八代広域消防本部は、部下の体をボクシンググローブで殴るなどのパワハラをしたとして、男性消防司令補を停職に、また酒に酔って飲食店の女性従業員に暴行を加えた隊員を戒告処分とした。また、八代広域消防本部は組織内のパワハラ防止策の一環として勤務中の『筋トレ』を禁止する指示を出したことが分かった。
ボクシンググローブ付け部下を殴る
八代広域消防本部は11月11日に会見を開き「誠に申し訳ありませんでした」と陳謝した。11月10日付で停職1カ月の懲戒処分となったのは、八代広域消防本部の44歳の男性消防司令補。

消防本部によると、この消防司令補は2024年7月に、消防署内で筋トレ中に部下の男性隊員の肩をボクシンググローブを付けた状態で殴打。

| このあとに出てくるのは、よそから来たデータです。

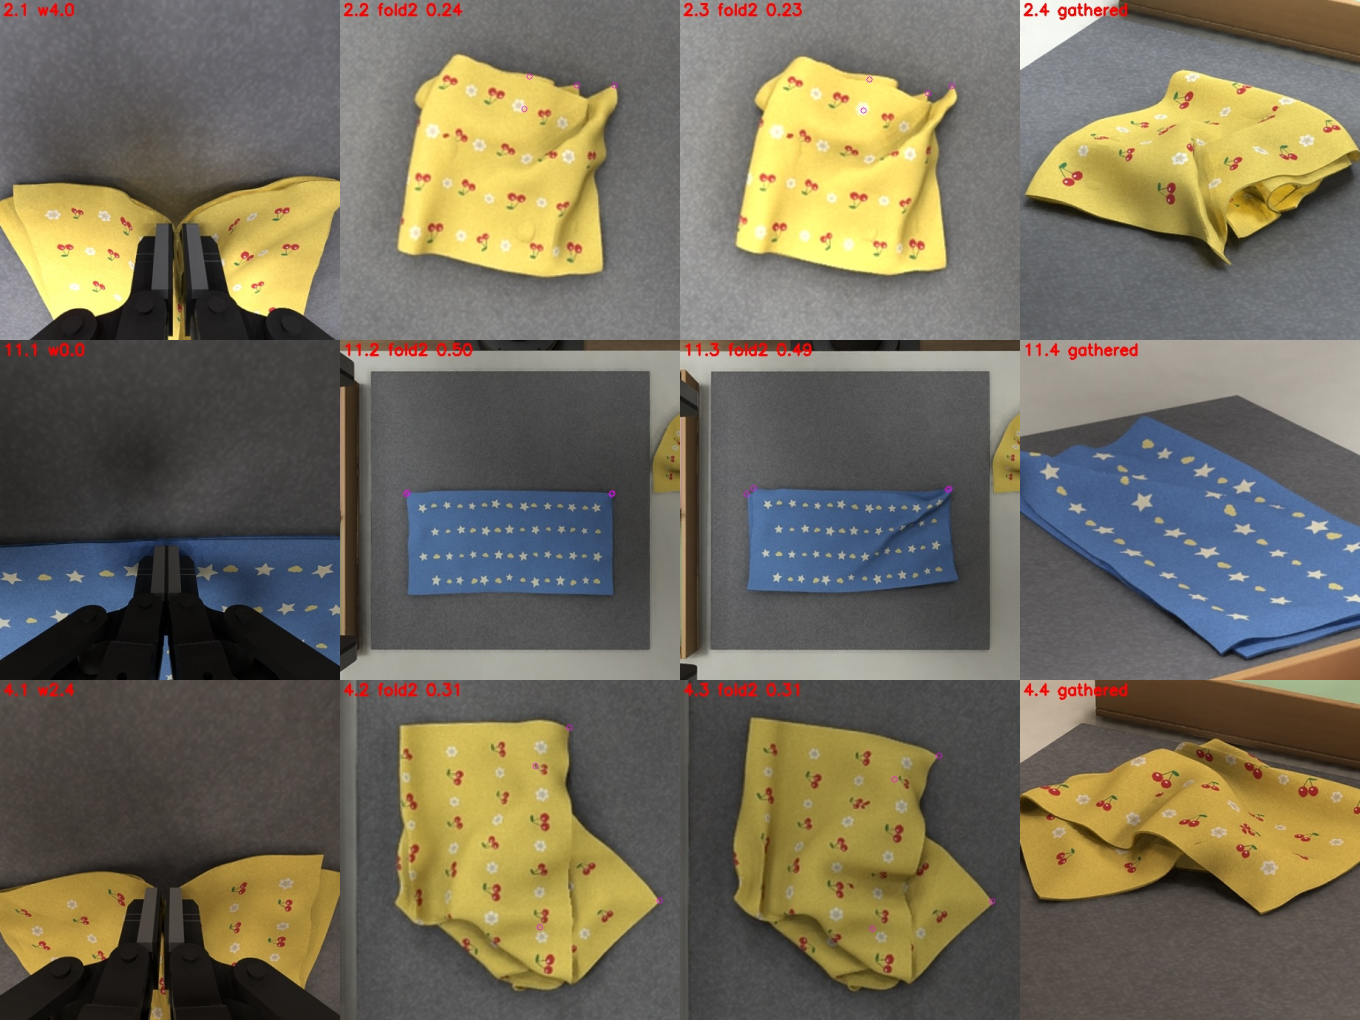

さらに2025年5月には、訓練中に同じ隊員の体を押し、バランスを崩した隊員が消防車両にぶつかり腕を負傷する2件のパワハラをしたという。

消防本部は隊員が腕を負傷した事案について「突き飛ばしたわけではなく、訓練中に偶発的に当たっただけで傷害ではない」と説明している。
酒に酔った状態で女性に暴行の隊員も
また、戒告処分となった35歳の男性消防士長は2025年5月に酒に酔った状態で八代市内の飲食店を利用。女性従業員にふざけて肘打ちを寸止めする行為を繰り返していたところ、誤って肘が女性の顔面に当たったという。

消防本部は「職員への指導を徹底する」としている。また、八代広域消防本部の管理者である八代市の小野泰輔市長は「人間関係が消防署はどうしても上司が(部下に)強く命令する関係にある。組織風土でパワハラが起きやすいような環境。管理者としてこれからどうするか定めていきたい」と述べた。
パワハラ事案受けて『筋トレ』禁止令
八代広域消防本部では、2025年2月に行ったハラスメントアンケートで、過度な負荷をかける筋トレの強要や強制的なトレーニングによるケガや暴力を指摘する回答が寄せられていた。

また、消防署内で筋トレ中に部下の男性隊員をボクシンググローブで殴ったとして、40代の男性消防司令補を停職1カ月の懲戒処分にしたこと受け、消防本部では再発防止策の一環として、11月12日に全職員に当面の間、勤務中の筋トレを禁止する指示を出したという。

今回の指示について一部の隊員からは「パワハラの原因は筋トレではないはず。何の意味がある指示なのか」と疑問視する声が上がっている。